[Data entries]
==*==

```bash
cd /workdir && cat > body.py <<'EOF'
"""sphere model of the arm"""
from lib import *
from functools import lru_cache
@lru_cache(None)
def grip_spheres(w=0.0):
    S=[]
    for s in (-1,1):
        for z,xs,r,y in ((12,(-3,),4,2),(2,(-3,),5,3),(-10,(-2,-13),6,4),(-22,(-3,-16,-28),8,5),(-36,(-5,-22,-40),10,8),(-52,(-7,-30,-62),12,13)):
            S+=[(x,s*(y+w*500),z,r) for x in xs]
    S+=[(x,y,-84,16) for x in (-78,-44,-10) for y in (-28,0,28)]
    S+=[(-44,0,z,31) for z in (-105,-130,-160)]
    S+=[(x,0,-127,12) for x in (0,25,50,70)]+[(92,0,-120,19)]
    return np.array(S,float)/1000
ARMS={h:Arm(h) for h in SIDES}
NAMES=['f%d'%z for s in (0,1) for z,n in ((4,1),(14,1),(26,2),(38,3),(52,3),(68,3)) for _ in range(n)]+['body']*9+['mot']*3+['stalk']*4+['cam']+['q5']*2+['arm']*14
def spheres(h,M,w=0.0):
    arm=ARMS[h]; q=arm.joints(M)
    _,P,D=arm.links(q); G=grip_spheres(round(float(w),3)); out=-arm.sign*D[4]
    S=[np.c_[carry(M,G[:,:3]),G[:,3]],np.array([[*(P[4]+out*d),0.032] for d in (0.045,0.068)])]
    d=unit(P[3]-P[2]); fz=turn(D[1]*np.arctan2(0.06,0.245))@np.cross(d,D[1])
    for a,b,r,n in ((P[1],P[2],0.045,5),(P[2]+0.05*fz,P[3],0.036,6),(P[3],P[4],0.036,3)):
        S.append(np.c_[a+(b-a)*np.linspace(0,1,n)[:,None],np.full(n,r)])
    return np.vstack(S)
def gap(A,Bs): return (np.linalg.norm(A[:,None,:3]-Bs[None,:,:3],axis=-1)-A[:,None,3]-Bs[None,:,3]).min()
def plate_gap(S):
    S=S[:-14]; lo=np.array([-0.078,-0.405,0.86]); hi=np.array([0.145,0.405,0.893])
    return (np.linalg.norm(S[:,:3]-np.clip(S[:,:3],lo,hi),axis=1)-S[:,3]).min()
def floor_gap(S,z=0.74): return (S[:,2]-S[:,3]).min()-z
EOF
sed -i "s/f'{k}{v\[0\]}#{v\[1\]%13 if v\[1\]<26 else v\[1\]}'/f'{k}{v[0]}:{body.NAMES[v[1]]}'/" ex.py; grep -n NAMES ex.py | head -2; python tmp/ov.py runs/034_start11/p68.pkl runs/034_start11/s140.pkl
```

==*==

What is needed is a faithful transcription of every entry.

```bash
cd /workdir && cat > body.py <<'EOF'
"""sphere model of the arm"""
from lib import *
from functools import lru_cache
@lru_cache(None)
def grip_spheres(w=0.0):
    S=[]
    for s in (-1,1):
        for z,xs,r,y in ((12,(-3,),4,2),(2,(-3,),5,3),(-10,(-2,-13),6,4),(-22,(-3,-16,-28),8,5),(-36,(-5,-22,-40),10,8),(-52,(-7,-30,-62),12,13)):
            S+=[(x,s*(y+w*500),z,r) for x in xs]
    S+=[(x,y,-84,16) for x in (-78,-44,-10) for y in (-28,0,28)]
    S+=[(-44,0,z,31) for z in (-105,-130,-160)]
    S+=[(x,0,-127,12) for x in (0,25,50,70)]+[(92,0,-120,19)]
    return np.array(S,float)/1000
ARMS={h:Arm(h) for h in SIDES}
NAMES=['f%d'%z for s in (0,1) for z,n in ((4,1),(14,1),(26,2),(38,3),(52,3),(68,3)) for _ in range(n)]+['body']*9+['mot']*3+['stalk']*4+['cam']+['q5']*2+['arm']*14
def spheres(h,M,w=0.0):
    arm=ARMS[h]; q=arm.joints(M)
    _,P,D=arm.links(q); G=grip_spheres(round(float(w),3)); out=-arm.sign*D[4]
    S=[np.c_[carry(M,G[:,:3]),G[:,3]],np.array([[*(P[4]+out*d),0.032] for d in (0.045,0.068)])]
    d=unit(P[3]-P[2]); fz=turn(D[1]*np.arctan2(0.06,0.245))@np.cross(d,D[1])
    for a,b,r,n in ((P[1],P[2],0.045,5),(P[2]+0.05*fz,P[3],0.036,6),(P[3],P[4],0.036,3)):
        S.append(np.c_[a+(b-a)*np.linspace(0,1,n)[:,None],np.full(n,r)])
    return np.vstack(S)
def gap(A,Bs): return (np.linalg.norm(A[:,None,:3]-Bs[None,:,:3],axis=-1)-A[:,None,3]-Bs[None,:,3]).min()
def plate_gap(S):
    S=S[:-14]; lo=np.array([-0.078,-0.405,0.86]); hi=np.array([0.145,0.405,0.893])
    return (np.linalg.norm(S[:,:3]-np.clip(S[:,:3],lo,hi),axis=1)-S[:,3]).min()
def floor_gap(S,z=0.74): return (S[:,2]-S[:,3]).min()-z
EOF
sed -i "s/f'{k}{v\[0\]}#{v\[1\]%13 if v\[1\]<26 else v\[1\]}'/f'{k}{v[0]}:{body.NAMES[v[1]]}'/" ex.py; grep -n NAMES ex.py | head -2; python tmp/ov.py runs/034_start11/p68.pkl runs/034_start11/s140.pkl
```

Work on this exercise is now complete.